Gli atteggiamenti illiberali nei confronti delle migrazioni non sono nuovi, ma questa volta, suggerisce l’Economist, gli stati dovrebbero considerare l’immensa opportunità economica che rappresentano le diaspore.

 

ROMA, 21 novembre 2011 – Gli stati dovrebbero considerare l’immensa opportunità economica che rappresentano le diaspore. La riduzione dei costi per i viaggi e la facilità con cui attraverso le nuove tecnologie si può restare in contatto con i paesi di origine, oltre ad aver incentivato le partenze, ha permesso di rafforzare la rete delle comunicazione tra le comunità di emigrati fornendo una spinta eccezionale alla creazione di nuova ricchezza nei paesi occidentali.

Lo scrive l’Economist, che ha dedicato la copertina dell’ultimo numero all’immigrazione.

L’ANALISI
I cinesi che vivono al di fuori della Cina – evidenza L’Economist –  sono molto di più dei i francesi che vivono in Francia.
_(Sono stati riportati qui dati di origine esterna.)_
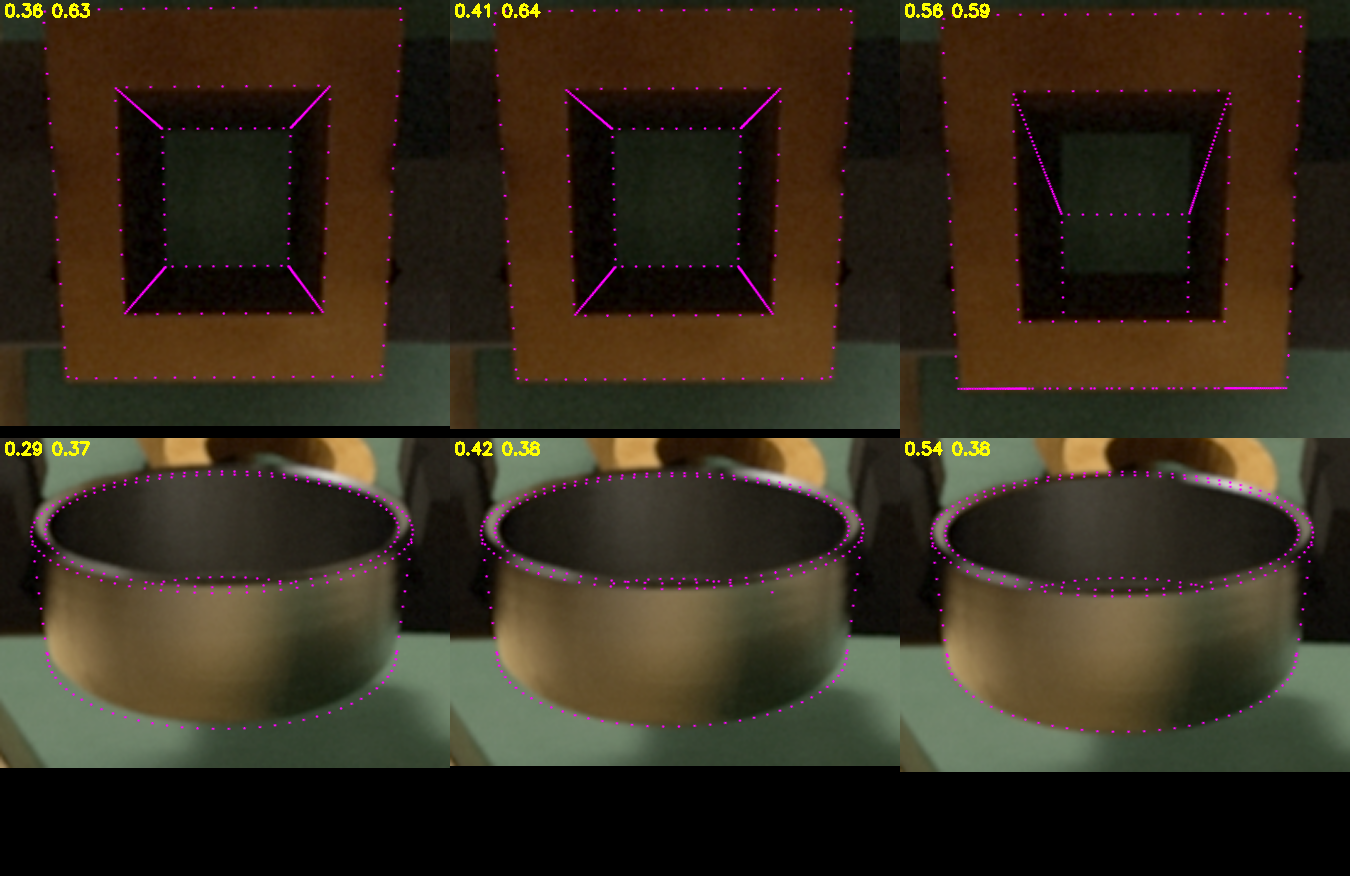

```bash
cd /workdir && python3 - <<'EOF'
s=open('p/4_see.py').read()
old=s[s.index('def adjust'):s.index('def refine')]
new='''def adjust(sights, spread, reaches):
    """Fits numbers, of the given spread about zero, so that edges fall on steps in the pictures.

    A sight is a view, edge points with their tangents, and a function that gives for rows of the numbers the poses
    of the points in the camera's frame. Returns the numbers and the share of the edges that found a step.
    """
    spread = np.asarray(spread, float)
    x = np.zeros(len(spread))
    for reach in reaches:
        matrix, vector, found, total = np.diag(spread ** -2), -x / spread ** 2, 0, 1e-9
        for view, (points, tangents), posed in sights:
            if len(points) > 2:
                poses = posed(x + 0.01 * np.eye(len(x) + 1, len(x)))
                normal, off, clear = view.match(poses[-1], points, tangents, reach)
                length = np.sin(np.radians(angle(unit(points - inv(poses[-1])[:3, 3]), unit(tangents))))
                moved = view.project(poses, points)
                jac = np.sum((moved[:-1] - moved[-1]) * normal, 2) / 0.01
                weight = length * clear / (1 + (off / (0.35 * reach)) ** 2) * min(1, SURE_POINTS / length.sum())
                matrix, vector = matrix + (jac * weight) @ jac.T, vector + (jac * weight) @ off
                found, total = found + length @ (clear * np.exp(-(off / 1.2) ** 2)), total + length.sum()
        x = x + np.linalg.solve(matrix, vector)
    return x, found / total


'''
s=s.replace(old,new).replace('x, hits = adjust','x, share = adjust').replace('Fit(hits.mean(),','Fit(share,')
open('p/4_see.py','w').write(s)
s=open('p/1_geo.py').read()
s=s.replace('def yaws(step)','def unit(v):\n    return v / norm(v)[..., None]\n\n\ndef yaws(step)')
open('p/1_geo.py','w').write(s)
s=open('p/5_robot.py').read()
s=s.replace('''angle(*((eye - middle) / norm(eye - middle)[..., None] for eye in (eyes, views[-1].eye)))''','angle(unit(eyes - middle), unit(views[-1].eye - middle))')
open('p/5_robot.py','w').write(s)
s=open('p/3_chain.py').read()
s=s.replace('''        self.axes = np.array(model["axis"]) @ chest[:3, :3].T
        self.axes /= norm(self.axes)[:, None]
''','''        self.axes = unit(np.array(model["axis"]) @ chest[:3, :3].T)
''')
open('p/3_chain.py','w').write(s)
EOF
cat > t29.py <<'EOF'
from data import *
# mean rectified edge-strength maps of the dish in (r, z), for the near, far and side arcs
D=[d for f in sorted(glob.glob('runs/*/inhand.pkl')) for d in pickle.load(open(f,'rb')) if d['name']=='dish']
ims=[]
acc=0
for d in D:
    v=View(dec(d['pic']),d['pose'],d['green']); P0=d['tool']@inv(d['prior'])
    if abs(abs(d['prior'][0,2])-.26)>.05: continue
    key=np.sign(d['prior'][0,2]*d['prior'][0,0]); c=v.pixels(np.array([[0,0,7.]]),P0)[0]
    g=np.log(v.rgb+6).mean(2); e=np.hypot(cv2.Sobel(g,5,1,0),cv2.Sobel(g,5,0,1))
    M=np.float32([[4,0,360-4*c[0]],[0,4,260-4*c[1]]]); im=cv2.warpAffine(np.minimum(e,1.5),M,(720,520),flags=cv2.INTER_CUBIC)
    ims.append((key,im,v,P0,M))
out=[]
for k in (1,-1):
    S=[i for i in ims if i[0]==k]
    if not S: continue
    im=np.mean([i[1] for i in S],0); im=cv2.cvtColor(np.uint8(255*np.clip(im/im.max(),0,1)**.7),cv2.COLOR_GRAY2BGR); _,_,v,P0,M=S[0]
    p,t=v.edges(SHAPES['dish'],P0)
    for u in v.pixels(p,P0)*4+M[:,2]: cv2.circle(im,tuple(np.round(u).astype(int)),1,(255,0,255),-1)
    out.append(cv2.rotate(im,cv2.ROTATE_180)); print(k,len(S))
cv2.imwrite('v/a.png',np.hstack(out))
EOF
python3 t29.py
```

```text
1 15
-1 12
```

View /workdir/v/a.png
Gli indiani sparsi per i cinque continenti (o quattro, sei, sette a seconda di come vogliate intenderla) sono circa 22 milioni. Si calcola che in totale ci siano nel mondo 215 milioni di immigrati di prima generazione, il 3% della popolazione mondiale.
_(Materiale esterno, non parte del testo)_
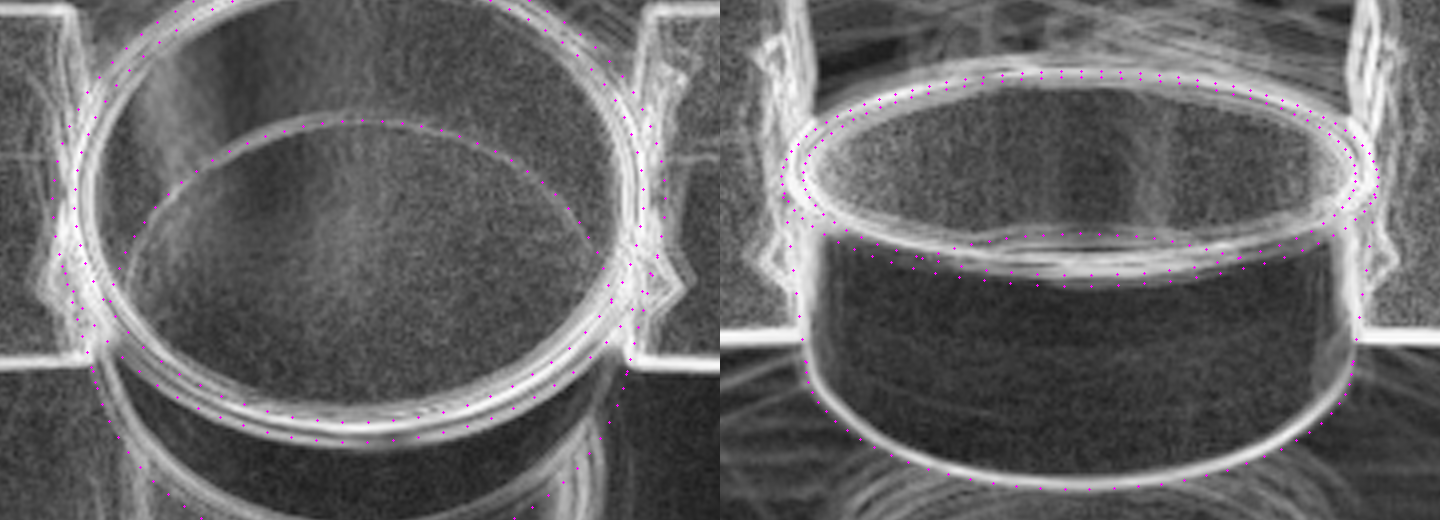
Sebbene quello delle migrazioni sia un fenomeno in crescita, questo non è un buon momento per vivere fuori dalla propria nazione, scrive l’Economist. La Gran Bretagna sta per rivedere in senso restrittivo le regole per i controlli dei passaporti alla frontiera, negli Stati Uniti, Barack Obama non è riuscito a presentare, come promesso una riforma sull’immigrazione, mentre i candidati repubblicani alle primarie per le presidenziali suggeriscono di elettrificare i confini con il Messico. In Italia, con la Lega Nord al governo fino a qualche giorno fa, sappiamo bene com’è andata.

L’ostilità contro gli stranieri – spiega l’Economist –  è basata di solito su due (tra loro incompatibili) nozioni: la prima è quella legata alla richiesta da parte deli immgirati del sostegno statale (un salasso per le finanze pubbliche). Ma anche perchè sono pronti a lavorare di più per meno soldi portando all’abbassamento dei salari delle persone meno abbienti.
La prima cosa di solito non è vera (in Gran Bretagna, per esempio, gli immigrati richiedono meno benefici degli inglesi), la seconda è invece difficile da stabilire. Alcuni studi dicono che la concorrenza da parte degli immigrati non qualificati abbassa i salari dei lavoratori non specializzati (inglesi), ma in molti credono che tali studi siano difficilmente verificabili.

CONCLUSIONI

Gli atteggiamenti illiberali nei confronti delle migrazioni non sono nuovi – spiega L’Economist –  anzi si ripetono ciclicamente in occasione delle depressioni economiche con la pressione che aumenta sulle frontiere dei paesi ricchi ma questa volta, suggerisce l’Economist, gli stati dovrebbero considerare l’immensa opportunità economica che rappresentano le diaspore.
Un commerciante cinese in Indonesia, ad esempio – prosegue il settimanale inglese – se riscontra una lacuna nel mercato degli ombrelli a buon mercato avviserà suo cugino  a Shenzhen che conosce qualcuno che dirige una fabbrica di ombrelli. I legami di parentela favoriscono la fiducia e accelerano i tempi per concludere gli accordi. La fiducia inoltre è un fattore fondamentale nei mercati emergenti dove lo stato di diritto è più debole. Non è un caso che ancora oggi la maggior parte degli investimenti esteri cinesi passa attraverso la rete di relazioni costruita dagli immigrati.